③ アプローチ:50ヤード以内は「1回で乗せる」
ここが最も重要です。100切りを目指す上で、アプローチにスピンや高い球は不要です。
- 「乗れば100点」: ピンに寄せる必要はありません。グリーンの端でもいいので、とにかく1回でグリーンに乗せること。
- 転がしが最強: サンドウェッジで上げるよりも、ピッチングウェッジや9番アイアンで転がした方が、ミスが少なく結果的にピンに寄ります。
④ パッティング:3パットを撲滅する
、ファーストパットを「カップの近く」に寄せる距離感を養いましょう。スリーパットを減らすことが、最も確実にスコアを削る方法です。

4. ティーチングプロが実証!週2回の練習で100切りした具体的なデータ
私は以前、利き手ではない「左打ち」に転換して3ヶ月で100切りを目指すプロジェクトを行いました(結果的に5ヶ月かかりましたが)。その際のデータは、これから100切りを目指す方にとって大きな希望になるはずです。
- 練習頻度: 週に2回。
- 1回の球数: 120球。
- 累計球数: 5,640球。
たった5,640球で100を切ることができた理由は、「100切りに必要な練習だけ」を抽出して行ったからです。難しい技術は一切捨て、今回お伝えした「大叩きしないための技術」に特化しました。
5. まとめ:明日からあなたが取り組むべきこと
100切りは、決して遠い目標ではありません。ゴルフというゲームの構造を理解し、完璧主義を捨てるだけで、道は開けます。

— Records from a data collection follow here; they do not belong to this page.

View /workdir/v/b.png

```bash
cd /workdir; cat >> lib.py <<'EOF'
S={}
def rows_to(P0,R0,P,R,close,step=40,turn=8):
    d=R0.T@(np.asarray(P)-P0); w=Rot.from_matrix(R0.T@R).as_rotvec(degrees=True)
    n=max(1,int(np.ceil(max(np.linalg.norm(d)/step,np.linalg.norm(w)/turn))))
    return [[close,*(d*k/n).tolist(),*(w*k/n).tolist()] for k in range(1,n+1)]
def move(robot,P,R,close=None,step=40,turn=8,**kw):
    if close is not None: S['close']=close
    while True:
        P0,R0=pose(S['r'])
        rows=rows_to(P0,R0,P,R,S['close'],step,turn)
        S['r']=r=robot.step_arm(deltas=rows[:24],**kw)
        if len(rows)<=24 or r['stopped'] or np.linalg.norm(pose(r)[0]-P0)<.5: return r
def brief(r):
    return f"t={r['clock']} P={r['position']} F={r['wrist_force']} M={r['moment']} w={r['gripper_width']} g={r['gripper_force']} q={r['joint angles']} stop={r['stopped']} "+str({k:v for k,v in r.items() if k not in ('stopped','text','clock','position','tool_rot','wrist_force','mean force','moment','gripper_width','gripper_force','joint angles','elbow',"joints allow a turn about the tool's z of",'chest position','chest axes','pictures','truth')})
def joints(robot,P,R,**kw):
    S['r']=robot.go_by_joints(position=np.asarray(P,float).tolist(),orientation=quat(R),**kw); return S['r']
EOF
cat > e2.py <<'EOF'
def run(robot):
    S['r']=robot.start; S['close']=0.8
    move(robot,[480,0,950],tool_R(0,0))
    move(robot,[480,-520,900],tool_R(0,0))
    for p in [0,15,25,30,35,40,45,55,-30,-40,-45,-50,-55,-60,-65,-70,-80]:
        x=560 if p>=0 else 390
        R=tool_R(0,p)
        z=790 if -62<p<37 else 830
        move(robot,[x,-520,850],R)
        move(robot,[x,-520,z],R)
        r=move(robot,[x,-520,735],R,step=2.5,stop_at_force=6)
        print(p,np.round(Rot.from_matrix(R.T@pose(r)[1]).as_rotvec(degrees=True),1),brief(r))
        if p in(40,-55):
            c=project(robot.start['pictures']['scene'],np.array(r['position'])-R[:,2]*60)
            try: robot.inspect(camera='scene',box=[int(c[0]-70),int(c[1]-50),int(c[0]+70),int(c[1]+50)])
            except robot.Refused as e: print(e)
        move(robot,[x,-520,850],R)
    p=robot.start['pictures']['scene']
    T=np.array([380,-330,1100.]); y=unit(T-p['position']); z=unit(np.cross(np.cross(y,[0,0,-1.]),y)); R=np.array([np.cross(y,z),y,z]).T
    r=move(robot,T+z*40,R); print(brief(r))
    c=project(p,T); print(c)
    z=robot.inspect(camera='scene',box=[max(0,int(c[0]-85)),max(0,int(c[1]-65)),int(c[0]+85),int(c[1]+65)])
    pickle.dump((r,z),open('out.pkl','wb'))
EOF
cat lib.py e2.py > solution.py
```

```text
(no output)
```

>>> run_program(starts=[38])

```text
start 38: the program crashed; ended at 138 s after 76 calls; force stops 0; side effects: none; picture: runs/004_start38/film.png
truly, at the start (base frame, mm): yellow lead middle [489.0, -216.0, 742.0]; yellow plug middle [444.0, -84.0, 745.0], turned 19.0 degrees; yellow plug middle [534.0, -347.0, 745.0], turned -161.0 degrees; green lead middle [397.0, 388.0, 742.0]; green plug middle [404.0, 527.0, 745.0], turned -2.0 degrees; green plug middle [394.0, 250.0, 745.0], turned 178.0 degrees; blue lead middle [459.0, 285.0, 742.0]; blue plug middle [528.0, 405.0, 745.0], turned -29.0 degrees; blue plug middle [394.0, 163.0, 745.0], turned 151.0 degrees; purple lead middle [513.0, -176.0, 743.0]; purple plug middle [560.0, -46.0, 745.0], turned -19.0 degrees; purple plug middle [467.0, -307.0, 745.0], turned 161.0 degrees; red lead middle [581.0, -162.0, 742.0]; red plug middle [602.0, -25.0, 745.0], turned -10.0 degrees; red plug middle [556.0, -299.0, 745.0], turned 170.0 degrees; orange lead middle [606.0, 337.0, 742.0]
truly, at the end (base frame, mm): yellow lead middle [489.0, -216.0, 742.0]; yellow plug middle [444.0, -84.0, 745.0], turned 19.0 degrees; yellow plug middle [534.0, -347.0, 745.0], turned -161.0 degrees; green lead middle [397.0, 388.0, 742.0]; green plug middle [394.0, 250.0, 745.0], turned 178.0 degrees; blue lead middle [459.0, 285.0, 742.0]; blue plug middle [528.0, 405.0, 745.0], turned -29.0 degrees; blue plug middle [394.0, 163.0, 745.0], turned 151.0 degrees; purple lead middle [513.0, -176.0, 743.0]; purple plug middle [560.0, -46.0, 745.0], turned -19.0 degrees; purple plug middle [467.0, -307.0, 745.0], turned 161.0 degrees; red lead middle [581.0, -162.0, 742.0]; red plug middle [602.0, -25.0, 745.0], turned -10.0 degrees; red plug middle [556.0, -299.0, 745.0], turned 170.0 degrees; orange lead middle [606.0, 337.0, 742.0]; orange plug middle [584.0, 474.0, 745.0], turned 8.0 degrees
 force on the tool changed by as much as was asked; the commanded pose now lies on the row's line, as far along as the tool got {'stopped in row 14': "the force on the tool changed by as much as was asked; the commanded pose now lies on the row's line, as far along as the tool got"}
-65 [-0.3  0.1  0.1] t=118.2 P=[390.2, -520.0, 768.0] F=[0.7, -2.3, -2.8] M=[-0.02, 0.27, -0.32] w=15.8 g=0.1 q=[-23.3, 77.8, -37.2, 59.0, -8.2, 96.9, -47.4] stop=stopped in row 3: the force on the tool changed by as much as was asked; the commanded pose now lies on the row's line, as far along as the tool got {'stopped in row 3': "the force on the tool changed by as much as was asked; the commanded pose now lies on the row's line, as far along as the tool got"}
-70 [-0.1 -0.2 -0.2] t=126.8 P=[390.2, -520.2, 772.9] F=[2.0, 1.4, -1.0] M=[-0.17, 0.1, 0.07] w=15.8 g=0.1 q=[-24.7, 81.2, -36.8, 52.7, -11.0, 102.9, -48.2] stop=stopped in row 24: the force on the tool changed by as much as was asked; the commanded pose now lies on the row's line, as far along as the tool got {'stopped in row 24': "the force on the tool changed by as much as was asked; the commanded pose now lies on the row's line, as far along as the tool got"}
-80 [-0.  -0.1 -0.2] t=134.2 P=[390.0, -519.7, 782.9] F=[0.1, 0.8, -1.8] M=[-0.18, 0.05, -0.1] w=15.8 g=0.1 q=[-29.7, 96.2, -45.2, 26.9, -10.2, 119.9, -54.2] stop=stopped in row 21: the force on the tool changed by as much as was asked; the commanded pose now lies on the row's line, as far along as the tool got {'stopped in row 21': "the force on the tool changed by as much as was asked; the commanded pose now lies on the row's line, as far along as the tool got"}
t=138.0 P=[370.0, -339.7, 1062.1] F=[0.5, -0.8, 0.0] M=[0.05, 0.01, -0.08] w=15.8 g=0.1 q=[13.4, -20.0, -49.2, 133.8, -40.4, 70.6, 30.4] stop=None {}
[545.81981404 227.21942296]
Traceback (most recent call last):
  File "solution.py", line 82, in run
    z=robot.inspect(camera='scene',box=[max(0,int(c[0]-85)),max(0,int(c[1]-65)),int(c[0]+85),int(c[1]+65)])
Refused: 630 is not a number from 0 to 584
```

- ハーフスイングをマスターする: 練習場ではフルスイングよりもハーフスイングに時間を割きましょう。
- OBを避ける: 苦手な方向にハザードがあるなら、反対側を向いて安全に打ちましょう。
ゴールデンウィークの連休中、あるいはこれからのゴルフシーズンに向けて、ぜひ「特別なことをしない」勇気を持ってコースに挑んでください。